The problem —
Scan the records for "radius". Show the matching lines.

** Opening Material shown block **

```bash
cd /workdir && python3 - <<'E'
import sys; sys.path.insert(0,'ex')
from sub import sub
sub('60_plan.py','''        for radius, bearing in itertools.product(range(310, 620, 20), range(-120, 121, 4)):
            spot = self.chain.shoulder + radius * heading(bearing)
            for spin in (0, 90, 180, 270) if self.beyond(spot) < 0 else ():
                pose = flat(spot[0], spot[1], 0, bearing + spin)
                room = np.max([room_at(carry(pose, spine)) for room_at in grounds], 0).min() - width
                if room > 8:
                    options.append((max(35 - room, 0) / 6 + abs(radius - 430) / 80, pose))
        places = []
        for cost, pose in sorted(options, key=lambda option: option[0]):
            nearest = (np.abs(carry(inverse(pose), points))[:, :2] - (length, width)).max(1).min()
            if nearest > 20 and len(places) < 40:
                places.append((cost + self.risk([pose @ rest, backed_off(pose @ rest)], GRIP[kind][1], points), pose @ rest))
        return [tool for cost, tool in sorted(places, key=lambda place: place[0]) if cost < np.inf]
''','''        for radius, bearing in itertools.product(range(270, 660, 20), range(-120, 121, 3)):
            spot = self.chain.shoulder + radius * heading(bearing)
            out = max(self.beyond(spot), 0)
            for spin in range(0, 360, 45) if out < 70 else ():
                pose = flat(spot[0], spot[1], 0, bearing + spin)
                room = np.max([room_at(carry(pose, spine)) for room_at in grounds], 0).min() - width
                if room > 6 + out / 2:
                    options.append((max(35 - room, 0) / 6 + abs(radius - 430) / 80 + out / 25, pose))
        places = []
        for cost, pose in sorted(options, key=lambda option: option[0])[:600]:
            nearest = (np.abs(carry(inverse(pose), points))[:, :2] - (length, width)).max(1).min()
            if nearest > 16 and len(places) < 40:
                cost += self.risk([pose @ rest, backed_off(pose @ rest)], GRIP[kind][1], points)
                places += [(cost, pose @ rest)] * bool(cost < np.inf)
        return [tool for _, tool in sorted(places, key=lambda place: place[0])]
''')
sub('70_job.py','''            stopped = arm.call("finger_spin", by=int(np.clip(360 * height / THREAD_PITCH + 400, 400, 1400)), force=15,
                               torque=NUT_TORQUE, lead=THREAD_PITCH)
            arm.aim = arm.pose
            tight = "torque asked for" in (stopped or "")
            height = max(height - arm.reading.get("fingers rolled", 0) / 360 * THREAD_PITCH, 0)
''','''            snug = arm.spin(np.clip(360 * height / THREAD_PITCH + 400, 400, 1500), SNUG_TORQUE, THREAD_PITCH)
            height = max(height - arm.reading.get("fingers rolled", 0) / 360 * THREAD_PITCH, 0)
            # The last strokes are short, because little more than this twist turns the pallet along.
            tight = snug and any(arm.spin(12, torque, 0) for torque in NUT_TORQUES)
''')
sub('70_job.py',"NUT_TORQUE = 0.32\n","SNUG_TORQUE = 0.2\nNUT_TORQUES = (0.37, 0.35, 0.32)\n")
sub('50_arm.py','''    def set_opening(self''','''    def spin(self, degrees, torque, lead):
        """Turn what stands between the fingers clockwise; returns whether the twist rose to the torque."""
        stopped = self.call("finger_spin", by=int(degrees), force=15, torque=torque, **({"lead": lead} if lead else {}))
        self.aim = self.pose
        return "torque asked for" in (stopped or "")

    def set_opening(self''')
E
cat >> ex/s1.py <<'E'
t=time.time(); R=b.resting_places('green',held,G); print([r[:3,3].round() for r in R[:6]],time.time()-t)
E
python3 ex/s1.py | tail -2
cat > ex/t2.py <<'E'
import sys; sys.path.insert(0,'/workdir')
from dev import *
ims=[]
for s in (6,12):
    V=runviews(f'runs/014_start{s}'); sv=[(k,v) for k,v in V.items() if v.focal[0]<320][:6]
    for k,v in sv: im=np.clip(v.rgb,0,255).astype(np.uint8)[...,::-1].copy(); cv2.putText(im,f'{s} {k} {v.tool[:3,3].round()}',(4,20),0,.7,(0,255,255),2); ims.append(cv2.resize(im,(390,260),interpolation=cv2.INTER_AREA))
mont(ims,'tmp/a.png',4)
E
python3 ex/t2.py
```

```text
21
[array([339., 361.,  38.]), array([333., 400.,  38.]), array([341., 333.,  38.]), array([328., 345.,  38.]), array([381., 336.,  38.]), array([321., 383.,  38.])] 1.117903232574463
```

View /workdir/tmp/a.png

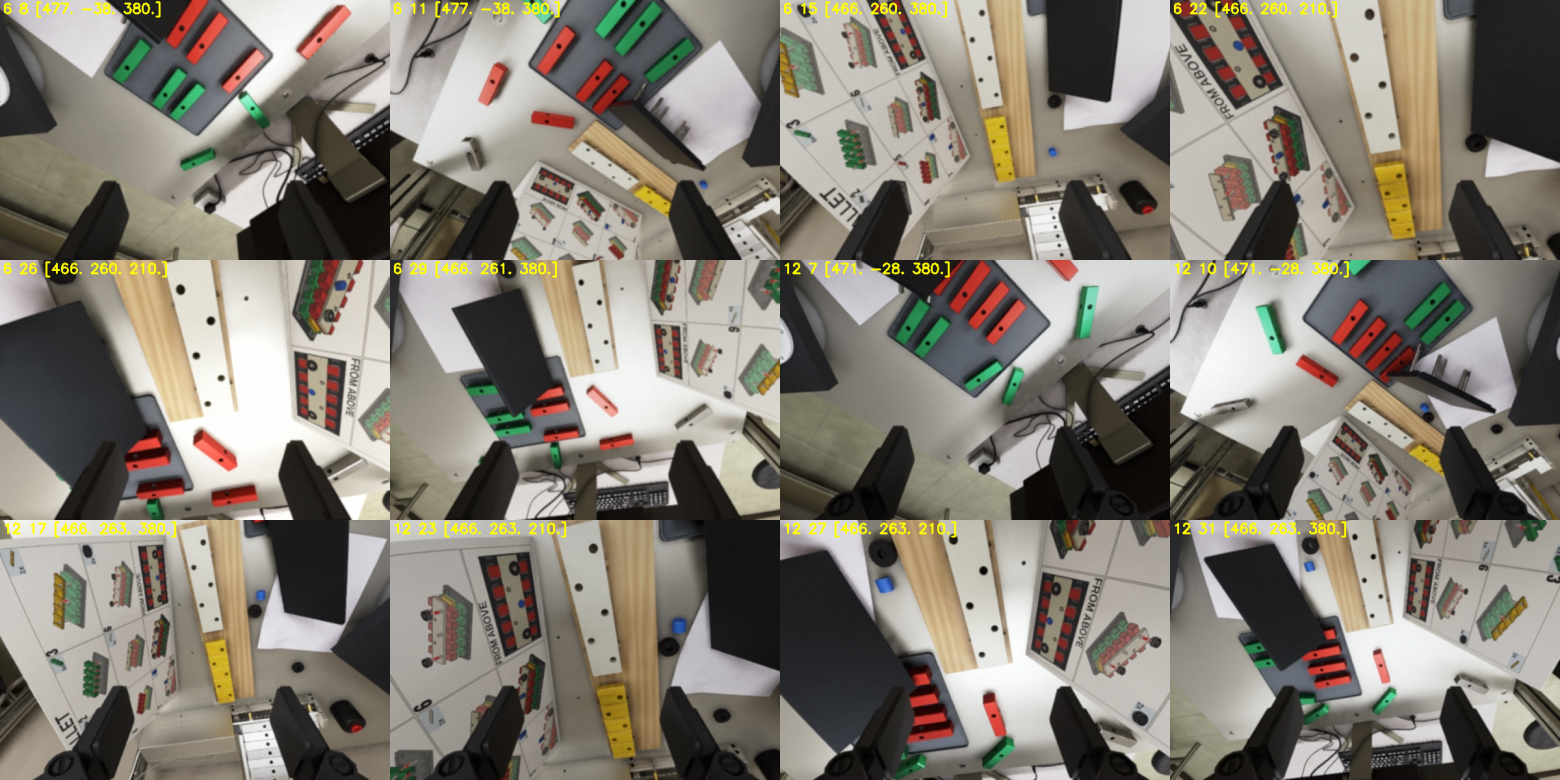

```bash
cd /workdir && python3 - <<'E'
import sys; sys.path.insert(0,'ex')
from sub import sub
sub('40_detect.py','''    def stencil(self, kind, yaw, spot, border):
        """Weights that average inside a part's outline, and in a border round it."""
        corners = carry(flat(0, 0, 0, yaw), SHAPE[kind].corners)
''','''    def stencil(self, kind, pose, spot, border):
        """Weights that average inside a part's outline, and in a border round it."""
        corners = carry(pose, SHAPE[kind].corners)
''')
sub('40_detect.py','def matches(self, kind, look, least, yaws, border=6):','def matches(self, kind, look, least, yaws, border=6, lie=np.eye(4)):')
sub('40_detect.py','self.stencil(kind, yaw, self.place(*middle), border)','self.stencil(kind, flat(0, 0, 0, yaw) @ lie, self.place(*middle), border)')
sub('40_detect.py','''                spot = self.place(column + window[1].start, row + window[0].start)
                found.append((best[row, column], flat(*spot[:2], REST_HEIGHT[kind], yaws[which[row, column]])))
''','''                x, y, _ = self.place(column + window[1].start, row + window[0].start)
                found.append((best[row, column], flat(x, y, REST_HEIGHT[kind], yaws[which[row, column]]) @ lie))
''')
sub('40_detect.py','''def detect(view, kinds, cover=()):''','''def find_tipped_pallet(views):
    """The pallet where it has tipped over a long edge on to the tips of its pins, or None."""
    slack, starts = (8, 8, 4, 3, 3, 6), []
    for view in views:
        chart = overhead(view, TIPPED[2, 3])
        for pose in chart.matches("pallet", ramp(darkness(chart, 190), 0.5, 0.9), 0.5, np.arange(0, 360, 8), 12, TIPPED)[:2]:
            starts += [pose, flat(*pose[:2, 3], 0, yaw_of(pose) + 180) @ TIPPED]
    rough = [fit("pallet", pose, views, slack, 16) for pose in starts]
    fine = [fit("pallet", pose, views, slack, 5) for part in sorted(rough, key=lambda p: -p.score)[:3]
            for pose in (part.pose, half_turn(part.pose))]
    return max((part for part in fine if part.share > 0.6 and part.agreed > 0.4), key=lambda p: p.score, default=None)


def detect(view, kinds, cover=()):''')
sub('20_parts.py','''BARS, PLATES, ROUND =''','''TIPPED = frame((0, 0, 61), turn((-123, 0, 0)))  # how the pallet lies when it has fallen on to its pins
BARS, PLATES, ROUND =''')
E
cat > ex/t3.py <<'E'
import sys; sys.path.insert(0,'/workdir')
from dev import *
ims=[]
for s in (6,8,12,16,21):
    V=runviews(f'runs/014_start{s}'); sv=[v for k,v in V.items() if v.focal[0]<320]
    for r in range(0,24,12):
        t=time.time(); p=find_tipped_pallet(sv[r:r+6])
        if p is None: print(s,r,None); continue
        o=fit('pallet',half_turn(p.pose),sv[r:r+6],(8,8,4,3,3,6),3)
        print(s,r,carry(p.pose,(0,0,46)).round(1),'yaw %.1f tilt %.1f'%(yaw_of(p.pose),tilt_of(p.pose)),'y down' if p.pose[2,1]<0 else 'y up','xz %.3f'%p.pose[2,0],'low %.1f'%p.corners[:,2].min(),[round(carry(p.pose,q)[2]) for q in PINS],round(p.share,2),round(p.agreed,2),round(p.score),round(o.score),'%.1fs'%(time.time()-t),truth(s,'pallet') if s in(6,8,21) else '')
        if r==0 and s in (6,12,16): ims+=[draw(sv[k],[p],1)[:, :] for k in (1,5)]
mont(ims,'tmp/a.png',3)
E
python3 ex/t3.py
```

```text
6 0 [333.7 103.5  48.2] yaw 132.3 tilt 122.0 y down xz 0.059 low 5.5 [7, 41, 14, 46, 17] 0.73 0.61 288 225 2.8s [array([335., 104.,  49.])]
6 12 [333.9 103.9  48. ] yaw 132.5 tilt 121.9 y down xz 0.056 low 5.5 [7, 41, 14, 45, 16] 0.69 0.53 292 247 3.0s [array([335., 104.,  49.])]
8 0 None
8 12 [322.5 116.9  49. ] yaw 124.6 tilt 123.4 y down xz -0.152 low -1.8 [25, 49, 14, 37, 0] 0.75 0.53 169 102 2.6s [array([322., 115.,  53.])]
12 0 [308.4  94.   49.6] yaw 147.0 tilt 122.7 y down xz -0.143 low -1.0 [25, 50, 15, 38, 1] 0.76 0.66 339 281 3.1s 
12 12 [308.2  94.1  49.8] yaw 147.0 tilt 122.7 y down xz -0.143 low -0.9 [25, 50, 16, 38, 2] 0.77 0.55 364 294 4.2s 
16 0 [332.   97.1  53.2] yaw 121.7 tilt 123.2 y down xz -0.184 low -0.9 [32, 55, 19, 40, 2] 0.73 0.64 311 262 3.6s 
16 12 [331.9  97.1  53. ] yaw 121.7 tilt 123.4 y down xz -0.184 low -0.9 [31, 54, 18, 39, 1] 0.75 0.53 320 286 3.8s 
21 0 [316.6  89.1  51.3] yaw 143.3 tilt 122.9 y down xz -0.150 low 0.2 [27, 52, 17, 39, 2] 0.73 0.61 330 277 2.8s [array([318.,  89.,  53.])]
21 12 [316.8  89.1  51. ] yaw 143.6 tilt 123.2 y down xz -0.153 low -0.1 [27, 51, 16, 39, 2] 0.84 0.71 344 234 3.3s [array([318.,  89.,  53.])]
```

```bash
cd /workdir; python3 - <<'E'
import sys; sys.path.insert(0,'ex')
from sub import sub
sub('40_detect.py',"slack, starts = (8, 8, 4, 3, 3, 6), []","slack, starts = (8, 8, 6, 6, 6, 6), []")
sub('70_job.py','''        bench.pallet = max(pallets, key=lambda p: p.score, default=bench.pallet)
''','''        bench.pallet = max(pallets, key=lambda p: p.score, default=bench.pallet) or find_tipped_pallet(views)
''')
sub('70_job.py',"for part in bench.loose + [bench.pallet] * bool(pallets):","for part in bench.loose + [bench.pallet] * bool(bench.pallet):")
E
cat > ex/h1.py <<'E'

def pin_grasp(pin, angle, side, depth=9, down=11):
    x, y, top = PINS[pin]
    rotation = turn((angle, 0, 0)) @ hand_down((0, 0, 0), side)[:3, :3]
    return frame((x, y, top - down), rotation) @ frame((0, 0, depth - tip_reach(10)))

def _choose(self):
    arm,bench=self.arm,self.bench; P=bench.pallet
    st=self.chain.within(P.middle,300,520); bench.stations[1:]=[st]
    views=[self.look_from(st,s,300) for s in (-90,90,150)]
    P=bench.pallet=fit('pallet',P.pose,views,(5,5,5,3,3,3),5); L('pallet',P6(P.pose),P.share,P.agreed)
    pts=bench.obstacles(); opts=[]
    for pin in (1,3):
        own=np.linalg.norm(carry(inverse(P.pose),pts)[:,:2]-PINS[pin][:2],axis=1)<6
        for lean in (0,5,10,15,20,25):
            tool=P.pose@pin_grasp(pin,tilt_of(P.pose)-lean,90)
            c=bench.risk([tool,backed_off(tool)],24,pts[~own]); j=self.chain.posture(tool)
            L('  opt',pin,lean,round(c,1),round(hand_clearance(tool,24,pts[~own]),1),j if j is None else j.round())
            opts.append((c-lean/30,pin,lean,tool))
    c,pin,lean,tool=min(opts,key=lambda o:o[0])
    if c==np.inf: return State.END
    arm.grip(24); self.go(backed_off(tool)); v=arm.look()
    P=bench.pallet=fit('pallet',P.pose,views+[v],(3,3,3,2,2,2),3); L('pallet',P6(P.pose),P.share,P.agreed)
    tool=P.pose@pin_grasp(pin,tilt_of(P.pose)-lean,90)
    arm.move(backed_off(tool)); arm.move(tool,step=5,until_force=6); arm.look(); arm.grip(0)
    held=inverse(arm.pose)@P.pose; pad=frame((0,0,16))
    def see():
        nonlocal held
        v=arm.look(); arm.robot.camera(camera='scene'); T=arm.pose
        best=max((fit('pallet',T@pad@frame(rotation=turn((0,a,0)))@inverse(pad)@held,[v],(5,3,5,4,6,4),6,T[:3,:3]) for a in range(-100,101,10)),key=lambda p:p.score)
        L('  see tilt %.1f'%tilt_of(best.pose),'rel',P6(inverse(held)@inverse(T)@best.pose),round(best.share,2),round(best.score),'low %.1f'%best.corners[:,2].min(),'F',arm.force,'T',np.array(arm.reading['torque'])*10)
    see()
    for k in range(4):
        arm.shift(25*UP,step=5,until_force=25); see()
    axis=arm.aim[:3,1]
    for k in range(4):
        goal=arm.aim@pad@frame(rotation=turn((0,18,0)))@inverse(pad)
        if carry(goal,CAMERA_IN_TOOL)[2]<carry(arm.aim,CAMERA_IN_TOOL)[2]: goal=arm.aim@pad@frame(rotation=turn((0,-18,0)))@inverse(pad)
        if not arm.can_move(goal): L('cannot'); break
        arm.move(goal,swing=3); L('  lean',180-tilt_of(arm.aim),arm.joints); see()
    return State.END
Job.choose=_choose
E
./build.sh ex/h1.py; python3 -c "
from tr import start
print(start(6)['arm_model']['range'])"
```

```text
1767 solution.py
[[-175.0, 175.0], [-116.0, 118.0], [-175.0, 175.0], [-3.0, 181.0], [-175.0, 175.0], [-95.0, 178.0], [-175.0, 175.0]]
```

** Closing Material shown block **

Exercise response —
sub('60_plan.py','''        for radius, bearing in itertools.product(range(310, 620, 20), range(-120, 121, 4)):
            spot = self.chain.shoulder + radius * heading(bearing)
                    options.append((max(35 - room, 0) / 6 + abs(radius - 430) / 80, pose))
''','''        for radius, bearing in itertools.product(range(270, 660, 20), range(-120, 121, 3)):
            spot = self.chain.shoulder + radius * heading(bearing)
                    options.append((max(35 - room, 0) / 6 + abs(radius - 430) / 80 + out / 25, pose))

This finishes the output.